Artificial intelligence is now smarter—and it’s here

Mind AI founder Paul Lee comes to town with next-level AI in tow

MIND MEET A small dinner on the al fresco deck of Manila House, organized by Modeme Creatives, gathers some of the young movers, shakers, and start-up pioneers in Manila to meet the key people behind Mind AI

There’s a new K-drama in town and it’s real, happening in real time. It is a bit more like sci-fi, though it’s no way like The Silent Sea or Memories of Alhambra. It’s more like SF8 or My Holo Love or Are You Human? But it’s more everyday reality, only it’s bound to get better.

Artificial intelligence or AI is nothing new. It dates back to 1935, when British logician and computer pioneer Alan Turing came up with something simply known as the universal Turing machine, an abstract computing machine that consists, as Britannica describes it, “of a limitless memory and a scanner that moves back and forth through the memory, symbol by symbol, reading what it finds and writing further symbols.”

It took a while to get it to work based on the premise that intelligence in computers could be achieved by rote learning. The machines would respond to commands but did not have any means to store, remember, and process the commands and their corresponding response.

In a span of only decades, despite the lack of government support and public hype, AI has grown by leaps and bounds. What would have been magical only a few years ago—such as our smartphones reminding us of our flight details or our offices taking note of our attendance by way of facial recognition or a date app helping us find The One—now seems so ordinary.

But wait!
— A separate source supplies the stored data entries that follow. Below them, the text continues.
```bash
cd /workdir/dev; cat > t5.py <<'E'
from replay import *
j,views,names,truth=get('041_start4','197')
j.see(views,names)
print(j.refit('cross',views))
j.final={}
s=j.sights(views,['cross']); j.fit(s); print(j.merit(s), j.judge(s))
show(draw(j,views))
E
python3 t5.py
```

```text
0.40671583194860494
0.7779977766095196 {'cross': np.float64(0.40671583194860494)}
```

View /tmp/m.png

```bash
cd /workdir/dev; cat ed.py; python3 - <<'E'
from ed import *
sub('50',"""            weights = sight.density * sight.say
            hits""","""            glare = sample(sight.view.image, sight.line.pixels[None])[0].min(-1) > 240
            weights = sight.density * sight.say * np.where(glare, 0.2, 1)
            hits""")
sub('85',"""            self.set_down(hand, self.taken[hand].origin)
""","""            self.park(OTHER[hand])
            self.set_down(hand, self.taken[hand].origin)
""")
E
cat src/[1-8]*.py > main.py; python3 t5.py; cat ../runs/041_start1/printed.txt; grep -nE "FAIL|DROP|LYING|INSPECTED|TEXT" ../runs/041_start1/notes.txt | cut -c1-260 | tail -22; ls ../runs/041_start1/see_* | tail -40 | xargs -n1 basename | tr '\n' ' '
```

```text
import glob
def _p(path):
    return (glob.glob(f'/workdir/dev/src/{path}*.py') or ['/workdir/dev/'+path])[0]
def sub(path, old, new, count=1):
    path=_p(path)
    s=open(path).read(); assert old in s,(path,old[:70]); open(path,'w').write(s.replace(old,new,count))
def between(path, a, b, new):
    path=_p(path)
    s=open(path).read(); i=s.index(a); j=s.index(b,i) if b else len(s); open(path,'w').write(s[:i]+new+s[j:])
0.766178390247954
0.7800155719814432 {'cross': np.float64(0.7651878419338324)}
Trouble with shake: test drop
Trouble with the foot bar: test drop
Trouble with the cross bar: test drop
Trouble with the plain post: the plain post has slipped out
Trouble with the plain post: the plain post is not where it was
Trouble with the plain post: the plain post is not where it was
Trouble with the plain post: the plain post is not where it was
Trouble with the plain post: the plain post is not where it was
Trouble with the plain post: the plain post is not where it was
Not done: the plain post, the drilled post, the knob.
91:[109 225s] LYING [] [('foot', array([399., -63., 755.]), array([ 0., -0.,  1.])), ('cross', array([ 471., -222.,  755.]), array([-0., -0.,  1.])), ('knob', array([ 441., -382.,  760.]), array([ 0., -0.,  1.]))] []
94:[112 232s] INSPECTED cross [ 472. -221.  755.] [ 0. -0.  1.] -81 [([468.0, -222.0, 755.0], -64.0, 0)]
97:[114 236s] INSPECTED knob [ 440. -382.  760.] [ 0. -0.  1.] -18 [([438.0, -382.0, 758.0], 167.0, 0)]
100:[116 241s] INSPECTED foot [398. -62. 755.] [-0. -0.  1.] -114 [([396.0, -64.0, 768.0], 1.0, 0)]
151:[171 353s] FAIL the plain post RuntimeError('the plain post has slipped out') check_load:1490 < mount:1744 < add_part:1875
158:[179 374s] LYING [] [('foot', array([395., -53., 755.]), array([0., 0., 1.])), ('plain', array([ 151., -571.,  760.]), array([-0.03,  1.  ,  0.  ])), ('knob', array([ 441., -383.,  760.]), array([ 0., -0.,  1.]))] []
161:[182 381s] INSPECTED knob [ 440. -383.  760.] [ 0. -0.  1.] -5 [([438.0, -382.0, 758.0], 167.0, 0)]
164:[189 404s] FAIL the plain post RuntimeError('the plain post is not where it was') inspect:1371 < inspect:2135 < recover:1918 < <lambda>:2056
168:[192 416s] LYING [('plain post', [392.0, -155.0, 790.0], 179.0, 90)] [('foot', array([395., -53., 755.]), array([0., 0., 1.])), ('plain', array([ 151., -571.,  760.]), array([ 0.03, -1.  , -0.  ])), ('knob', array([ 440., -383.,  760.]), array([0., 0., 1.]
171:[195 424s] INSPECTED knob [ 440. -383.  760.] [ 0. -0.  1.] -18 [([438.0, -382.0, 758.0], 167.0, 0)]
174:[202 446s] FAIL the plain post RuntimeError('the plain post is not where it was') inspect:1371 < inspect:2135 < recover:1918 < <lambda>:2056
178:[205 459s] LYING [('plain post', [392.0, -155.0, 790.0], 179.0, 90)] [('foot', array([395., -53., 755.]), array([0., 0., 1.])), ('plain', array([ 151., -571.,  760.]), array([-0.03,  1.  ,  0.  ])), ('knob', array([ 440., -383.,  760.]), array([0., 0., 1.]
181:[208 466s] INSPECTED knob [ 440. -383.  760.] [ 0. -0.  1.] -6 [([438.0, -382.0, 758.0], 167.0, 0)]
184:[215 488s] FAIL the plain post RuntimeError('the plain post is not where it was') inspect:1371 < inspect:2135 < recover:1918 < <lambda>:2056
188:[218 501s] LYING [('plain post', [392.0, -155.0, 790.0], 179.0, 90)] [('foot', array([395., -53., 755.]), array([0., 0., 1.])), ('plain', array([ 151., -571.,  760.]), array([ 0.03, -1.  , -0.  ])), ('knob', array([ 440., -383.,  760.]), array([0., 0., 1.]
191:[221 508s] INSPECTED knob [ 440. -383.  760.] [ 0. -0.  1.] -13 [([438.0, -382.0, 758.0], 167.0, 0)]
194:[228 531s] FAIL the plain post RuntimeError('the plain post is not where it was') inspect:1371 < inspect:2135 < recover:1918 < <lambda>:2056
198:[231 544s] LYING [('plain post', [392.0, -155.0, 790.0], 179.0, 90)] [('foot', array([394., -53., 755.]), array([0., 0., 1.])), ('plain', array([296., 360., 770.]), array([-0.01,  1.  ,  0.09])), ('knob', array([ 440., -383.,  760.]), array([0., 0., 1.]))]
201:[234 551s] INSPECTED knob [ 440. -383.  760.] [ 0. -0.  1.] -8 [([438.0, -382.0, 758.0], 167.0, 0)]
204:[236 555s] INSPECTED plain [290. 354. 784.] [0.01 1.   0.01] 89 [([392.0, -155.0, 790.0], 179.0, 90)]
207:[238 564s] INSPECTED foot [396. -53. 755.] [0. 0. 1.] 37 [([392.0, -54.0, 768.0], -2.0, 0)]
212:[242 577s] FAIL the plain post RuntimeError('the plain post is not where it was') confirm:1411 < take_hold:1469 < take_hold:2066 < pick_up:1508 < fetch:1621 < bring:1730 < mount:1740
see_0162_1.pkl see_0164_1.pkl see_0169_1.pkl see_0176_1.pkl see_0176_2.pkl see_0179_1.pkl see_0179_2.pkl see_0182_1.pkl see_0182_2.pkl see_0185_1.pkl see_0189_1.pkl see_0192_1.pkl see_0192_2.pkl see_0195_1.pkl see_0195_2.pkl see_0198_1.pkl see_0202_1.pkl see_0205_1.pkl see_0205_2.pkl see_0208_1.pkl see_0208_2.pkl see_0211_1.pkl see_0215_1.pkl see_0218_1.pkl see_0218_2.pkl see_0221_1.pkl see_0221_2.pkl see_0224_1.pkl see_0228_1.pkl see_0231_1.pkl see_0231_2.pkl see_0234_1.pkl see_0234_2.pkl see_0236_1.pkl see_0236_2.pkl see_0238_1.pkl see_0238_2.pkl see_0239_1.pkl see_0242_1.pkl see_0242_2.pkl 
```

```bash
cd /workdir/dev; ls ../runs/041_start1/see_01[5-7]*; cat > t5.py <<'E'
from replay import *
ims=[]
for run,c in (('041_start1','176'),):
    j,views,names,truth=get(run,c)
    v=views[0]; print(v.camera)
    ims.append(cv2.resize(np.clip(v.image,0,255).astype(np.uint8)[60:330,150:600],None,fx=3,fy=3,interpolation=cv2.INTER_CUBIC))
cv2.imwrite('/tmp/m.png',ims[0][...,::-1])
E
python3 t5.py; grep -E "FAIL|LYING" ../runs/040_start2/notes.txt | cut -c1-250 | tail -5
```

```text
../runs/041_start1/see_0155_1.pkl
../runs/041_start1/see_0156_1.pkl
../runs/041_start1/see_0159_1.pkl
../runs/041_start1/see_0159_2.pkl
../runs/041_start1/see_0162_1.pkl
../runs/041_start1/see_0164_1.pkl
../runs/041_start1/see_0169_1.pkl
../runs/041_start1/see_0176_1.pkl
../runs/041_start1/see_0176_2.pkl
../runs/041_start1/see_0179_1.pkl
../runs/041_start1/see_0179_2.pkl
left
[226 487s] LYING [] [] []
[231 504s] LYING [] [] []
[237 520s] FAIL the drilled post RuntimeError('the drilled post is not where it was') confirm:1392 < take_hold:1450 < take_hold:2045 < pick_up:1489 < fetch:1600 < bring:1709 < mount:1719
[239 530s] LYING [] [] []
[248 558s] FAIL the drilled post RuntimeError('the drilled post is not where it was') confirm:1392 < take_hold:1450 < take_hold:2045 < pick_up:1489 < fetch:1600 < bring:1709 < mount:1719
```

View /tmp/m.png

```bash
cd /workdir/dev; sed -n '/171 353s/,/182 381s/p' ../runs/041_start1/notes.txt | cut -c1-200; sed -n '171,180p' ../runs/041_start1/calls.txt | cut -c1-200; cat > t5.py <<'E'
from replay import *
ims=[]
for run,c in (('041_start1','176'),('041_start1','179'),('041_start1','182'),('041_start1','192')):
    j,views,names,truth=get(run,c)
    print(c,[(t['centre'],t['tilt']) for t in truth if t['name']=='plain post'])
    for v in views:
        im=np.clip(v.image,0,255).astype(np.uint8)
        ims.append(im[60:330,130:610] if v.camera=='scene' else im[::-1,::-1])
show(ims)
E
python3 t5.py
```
To this day, notwithstanding its many breakthroughs, AI is still considered the next big thing. Its potential has yet to be fully unleashed to present to us its truly transformative gifts.

Enter Paul Lee.

A molecular and cellular biochemist by education, he has completed the degree at St. Paul’s School and University of Oxford, as well as an M.D. from The School of Medicine at Catholic University of Korea. Paul is a scientist as much as he is an entrepreneur and an advocate of technology for the people. A co-founder at Synesis One, the world’s first decentralized autonomous organization (DAO) for data yield farming and a non-fungible token (NFT) marketplace for AI, he is also the founder and CEO of Mind AI, a relatively new company that’s taking artificial intelligence to the next level.

Paul, who cofounded JNP LAB in Seoul that acts as a development hub for global exponential technologies, was in town recently to establish Mind AI in the Philippines. Welcoming his arrival in Manila was a small, informal, al fresco dinner at Manila House Private Members Club with some of the people, Filipinos and foreigners, in the country who are themselves making great strides into the future.

What Mind AI is, according to Paul, is an artificial intelligence engine and an ecosystem created to offer an entirely new approach to AI. It is built on a core reasoning engine based on an internationally patented, completely new data structure called a canonical. A canonical is formed when the AI connects nodes and links, which are interchangeable, to enable itself to perform inductive, deductive, and abductive reasoning. These three methods of reasoning are pretty much how the human mind understands the world—by discovery (inductive), with the guidance of universal, general, or widely accepted facts or premises (deduction), and by logical assumptions made from information available (abductive).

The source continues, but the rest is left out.